15th April 2019
Today, Leo’s, a charity which supports families and staff through the neonatal journey and beyond, has released worrying findings which reveal that parents who have premature or sick babies are struggling with their mental health long after being discharged from hospital. The findings also revealed with the impact of the neonatal pathway on siblings, grandparents and healthcare professionals involved in often distressing situations.
To help raise awareness and understanding of the long-lasting impacts on the mental health of all those involved in the neonatal journey or neonatal care Leo’s has launched Neonatal Mental Health Awareness Week (15-21 April), to campaign for better provision.
Leo’s has the backing of leading charities and organisations including, The Smallest Things, Ickle Pickles, Bliss, NEC UK, Child Bereavement UK, Borne, Elsie’s Moon, Isla’s Journey, V Create, the Northern Neonatal Network and The South West Neonatal Operational Delivery Network.
A survey ran by Leo’s was conducted on social media, aiming to capture a snapshot of the neonatal mental health landscape. The responses from multi-disciplinary health care professionals and families was overwhelming and will be used to start much-needed conversations.
Findings suggest that while better mental health care is still needed on neonatal units, it should also be continued into the community as when families finally make it home, their journey is far from over. The trauma experienced on a neonatal journey is having a lasting impact on everyone involved. An astonishing 79% of parents admitted that they felt their mental health had been affected by their neonatal journey,and 41% of parents and 40% of grandparents were self-diagnosing mental health conditions such as Anxiety, PTSD, Post-natal Depression OCD and panic
disorders. 33% of mums, 25% of dads and 33% of grandparents all required
anti-depressants or anti-anxiety medication after the neonatal stay. Siblings were also affected with 54% of respondents saying their older children had behavioural changes and 25% stating their older children became afraid of death or illness. 18% of respondents accessed support for their older children and 12% said their older children needed counselling.

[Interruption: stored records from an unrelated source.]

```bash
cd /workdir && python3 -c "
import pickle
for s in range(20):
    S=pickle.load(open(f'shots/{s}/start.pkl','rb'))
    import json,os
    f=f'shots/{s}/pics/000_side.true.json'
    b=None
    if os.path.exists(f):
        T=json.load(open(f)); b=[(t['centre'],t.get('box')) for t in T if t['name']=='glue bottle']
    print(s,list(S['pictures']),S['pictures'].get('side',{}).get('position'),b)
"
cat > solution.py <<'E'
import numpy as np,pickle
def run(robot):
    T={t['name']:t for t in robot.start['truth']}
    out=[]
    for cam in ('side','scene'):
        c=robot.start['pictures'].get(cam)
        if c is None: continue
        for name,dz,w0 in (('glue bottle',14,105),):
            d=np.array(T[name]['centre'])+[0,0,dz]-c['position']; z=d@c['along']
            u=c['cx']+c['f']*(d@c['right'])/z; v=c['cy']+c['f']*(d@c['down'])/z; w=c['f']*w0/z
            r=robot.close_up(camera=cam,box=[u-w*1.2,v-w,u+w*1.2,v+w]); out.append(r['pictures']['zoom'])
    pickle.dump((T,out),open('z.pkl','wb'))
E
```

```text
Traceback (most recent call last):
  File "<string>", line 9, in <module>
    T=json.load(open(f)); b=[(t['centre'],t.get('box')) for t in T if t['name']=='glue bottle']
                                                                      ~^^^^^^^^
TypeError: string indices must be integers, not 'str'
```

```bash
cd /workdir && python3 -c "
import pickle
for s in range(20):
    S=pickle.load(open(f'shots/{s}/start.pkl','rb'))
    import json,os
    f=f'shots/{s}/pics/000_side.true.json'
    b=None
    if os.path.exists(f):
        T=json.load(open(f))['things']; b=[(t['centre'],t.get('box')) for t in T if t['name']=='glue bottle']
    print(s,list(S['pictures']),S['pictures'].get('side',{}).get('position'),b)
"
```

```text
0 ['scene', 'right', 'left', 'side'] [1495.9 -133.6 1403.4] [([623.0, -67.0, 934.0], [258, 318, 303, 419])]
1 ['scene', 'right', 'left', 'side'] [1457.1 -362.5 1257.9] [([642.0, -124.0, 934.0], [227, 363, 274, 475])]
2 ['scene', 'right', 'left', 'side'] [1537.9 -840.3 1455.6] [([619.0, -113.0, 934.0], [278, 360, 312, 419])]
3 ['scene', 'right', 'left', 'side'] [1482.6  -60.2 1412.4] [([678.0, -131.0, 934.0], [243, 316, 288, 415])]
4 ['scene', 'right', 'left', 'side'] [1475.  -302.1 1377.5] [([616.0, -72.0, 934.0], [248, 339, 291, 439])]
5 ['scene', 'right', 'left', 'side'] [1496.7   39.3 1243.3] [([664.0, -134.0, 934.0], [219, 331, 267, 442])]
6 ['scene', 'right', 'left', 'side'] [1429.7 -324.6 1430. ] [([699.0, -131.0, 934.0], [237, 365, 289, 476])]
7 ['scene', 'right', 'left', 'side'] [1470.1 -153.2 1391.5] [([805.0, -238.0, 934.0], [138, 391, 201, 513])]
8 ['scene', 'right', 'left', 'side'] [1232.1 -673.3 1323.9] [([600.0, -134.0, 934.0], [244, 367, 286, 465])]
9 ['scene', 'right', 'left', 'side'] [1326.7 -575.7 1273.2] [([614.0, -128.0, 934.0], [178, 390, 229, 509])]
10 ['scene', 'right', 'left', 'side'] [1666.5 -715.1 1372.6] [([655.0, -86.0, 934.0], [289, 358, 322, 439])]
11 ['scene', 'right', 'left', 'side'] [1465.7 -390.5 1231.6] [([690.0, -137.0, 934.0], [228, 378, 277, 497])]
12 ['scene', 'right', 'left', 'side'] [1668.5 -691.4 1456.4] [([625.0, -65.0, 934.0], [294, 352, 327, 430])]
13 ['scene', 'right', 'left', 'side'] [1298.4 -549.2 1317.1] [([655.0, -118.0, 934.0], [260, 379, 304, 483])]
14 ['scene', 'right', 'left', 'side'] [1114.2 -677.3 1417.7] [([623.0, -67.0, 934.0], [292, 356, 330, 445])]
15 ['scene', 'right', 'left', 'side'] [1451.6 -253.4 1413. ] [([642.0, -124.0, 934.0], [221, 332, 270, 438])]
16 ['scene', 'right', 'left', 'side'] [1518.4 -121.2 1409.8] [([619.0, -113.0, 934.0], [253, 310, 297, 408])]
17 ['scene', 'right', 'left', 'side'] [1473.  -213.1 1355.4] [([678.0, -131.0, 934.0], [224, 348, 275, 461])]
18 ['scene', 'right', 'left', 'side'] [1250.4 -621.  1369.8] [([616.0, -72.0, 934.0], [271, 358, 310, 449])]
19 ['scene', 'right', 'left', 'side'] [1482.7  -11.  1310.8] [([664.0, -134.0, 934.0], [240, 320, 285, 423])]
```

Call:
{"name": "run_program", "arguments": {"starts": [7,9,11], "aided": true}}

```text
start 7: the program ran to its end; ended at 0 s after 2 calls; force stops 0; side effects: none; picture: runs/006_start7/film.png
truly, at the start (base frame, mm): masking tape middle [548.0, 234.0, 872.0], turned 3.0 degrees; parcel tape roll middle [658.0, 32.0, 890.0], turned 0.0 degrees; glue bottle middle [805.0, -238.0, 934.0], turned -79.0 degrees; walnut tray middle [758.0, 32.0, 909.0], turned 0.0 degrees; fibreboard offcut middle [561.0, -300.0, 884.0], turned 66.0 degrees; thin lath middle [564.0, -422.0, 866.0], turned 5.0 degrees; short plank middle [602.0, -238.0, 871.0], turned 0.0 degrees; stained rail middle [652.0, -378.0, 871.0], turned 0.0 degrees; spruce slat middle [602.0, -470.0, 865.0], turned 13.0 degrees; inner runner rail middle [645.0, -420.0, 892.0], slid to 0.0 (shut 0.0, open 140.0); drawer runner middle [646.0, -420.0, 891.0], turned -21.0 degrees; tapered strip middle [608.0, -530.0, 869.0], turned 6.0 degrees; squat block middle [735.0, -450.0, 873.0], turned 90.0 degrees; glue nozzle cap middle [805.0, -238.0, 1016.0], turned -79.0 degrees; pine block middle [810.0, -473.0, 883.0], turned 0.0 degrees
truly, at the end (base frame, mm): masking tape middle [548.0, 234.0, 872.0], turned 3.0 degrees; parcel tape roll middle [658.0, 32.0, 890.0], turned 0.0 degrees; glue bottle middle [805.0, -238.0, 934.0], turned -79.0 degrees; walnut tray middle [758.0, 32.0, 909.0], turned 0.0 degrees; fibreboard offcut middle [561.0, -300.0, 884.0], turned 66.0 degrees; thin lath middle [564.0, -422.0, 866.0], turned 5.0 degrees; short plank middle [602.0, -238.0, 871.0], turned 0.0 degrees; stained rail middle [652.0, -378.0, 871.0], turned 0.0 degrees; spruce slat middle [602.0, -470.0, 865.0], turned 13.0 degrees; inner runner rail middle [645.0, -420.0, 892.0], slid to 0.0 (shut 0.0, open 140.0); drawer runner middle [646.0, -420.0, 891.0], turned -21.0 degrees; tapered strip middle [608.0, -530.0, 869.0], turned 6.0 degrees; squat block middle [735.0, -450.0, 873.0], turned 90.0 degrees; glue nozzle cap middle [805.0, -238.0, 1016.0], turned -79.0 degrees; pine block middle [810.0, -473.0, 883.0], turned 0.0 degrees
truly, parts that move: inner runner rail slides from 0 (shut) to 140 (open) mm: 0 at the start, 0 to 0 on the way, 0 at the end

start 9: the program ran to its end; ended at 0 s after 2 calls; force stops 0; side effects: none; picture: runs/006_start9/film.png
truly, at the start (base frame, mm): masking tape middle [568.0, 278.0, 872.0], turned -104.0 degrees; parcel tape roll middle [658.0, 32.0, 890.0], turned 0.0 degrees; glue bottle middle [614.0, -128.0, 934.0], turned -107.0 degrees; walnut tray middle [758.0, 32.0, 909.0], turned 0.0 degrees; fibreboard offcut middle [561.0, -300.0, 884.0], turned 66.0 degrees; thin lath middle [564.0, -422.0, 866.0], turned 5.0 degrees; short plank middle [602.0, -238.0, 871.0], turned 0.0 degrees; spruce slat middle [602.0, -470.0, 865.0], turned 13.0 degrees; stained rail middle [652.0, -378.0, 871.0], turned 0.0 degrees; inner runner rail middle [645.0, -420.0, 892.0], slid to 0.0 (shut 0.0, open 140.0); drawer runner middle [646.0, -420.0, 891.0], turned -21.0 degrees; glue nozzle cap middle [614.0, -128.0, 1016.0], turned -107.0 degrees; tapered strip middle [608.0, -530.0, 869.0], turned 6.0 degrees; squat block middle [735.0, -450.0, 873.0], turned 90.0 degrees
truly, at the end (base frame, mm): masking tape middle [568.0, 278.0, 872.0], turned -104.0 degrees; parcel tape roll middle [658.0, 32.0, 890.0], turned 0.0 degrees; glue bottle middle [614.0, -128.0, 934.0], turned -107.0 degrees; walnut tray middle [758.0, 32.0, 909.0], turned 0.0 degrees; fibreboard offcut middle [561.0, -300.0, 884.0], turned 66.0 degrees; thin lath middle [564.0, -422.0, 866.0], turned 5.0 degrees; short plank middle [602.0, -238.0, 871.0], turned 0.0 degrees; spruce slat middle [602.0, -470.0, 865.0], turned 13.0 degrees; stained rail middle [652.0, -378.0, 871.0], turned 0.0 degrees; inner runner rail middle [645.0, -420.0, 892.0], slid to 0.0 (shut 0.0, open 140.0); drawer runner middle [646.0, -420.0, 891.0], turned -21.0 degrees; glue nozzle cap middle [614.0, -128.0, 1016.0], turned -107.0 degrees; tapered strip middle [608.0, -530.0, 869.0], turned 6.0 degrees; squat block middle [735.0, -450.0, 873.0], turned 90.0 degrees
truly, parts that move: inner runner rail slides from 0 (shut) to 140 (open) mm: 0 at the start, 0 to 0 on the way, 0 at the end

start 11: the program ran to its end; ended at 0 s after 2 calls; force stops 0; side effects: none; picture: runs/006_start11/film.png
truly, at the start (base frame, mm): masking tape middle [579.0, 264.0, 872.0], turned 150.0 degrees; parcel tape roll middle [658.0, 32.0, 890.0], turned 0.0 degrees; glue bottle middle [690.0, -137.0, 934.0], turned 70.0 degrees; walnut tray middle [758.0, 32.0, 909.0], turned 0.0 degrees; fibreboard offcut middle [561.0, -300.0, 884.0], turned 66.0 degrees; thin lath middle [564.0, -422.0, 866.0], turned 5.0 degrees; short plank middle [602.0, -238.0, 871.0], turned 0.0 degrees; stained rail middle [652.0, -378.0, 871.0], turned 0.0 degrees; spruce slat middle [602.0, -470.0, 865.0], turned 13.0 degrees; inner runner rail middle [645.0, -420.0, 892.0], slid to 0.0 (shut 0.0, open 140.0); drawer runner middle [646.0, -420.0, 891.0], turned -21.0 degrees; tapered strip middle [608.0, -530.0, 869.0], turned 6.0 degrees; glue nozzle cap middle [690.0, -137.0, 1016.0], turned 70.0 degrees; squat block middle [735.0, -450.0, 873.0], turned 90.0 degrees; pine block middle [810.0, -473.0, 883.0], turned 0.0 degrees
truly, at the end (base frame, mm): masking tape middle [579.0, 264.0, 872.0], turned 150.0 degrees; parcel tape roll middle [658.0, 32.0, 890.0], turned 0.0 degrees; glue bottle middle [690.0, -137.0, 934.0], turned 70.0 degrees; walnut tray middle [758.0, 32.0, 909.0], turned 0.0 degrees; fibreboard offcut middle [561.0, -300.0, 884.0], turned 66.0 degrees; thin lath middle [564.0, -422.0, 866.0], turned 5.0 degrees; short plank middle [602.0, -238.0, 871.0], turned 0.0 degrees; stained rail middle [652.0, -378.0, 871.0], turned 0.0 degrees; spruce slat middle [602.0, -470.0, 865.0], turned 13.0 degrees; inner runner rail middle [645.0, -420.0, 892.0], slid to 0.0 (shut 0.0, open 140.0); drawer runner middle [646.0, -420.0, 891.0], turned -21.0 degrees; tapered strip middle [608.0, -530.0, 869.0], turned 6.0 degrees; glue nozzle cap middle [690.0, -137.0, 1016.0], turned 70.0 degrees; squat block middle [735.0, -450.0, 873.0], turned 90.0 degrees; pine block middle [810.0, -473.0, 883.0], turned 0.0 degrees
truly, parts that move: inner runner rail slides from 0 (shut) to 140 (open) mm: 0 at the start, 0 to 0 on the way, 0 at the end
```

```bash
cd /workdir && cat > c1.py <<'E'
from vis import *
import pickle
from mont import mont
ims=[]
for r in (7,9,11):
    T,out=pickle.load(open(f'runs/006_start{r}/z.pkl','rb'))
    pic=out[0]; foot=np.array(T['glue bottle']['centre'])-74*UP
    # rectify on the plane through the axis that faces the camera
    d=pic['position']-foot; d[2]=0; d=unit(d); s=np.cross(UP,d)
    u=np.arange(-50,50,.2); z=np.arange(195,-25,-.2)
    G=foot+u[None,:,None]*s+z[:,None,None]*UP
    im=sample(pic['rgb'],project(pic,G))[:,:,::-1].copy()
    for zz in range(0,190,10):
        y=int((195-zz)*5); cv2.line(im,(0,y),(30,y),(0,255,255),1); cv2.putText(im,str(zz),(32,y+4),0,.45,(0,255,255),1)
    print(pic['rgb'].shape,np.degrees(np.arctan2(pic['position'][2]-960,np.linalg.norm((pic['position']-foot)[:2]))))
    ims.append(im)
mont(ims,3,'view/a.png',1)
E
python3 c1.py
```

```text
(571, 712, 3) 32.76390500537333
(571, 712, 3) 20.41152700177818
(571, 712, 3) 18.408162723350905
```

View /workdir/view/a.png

Also, a worrying 46% of respondents had suffered relationship trouble. Those parents who went on to have another baby reported anxiety and lack of support in a subsequent pregnancy, with 49% saying they found the pregnancy stressful, and 78% saying they felt they lacked emotional support antenatally. 85% of mums and 70% of dads who suffered baby
loss on a neonatal unit said they did not receive support for the trauma they experienced due to neonatal loss.
Employment is also affected with 91% of dads reporting that they had struggled to concentrate when they returned to work and their baby was still in neonatal care. 20% of mums had taken sick leave on the back of their maternity leave. Furthermore, 27% of mums and 16% of dads took time off work to deal with triggers and anxiety as a direct result of their neonatal stay – with 42% of mums and 21% of dads leaving work altogether in order to become full-time-carers for their children.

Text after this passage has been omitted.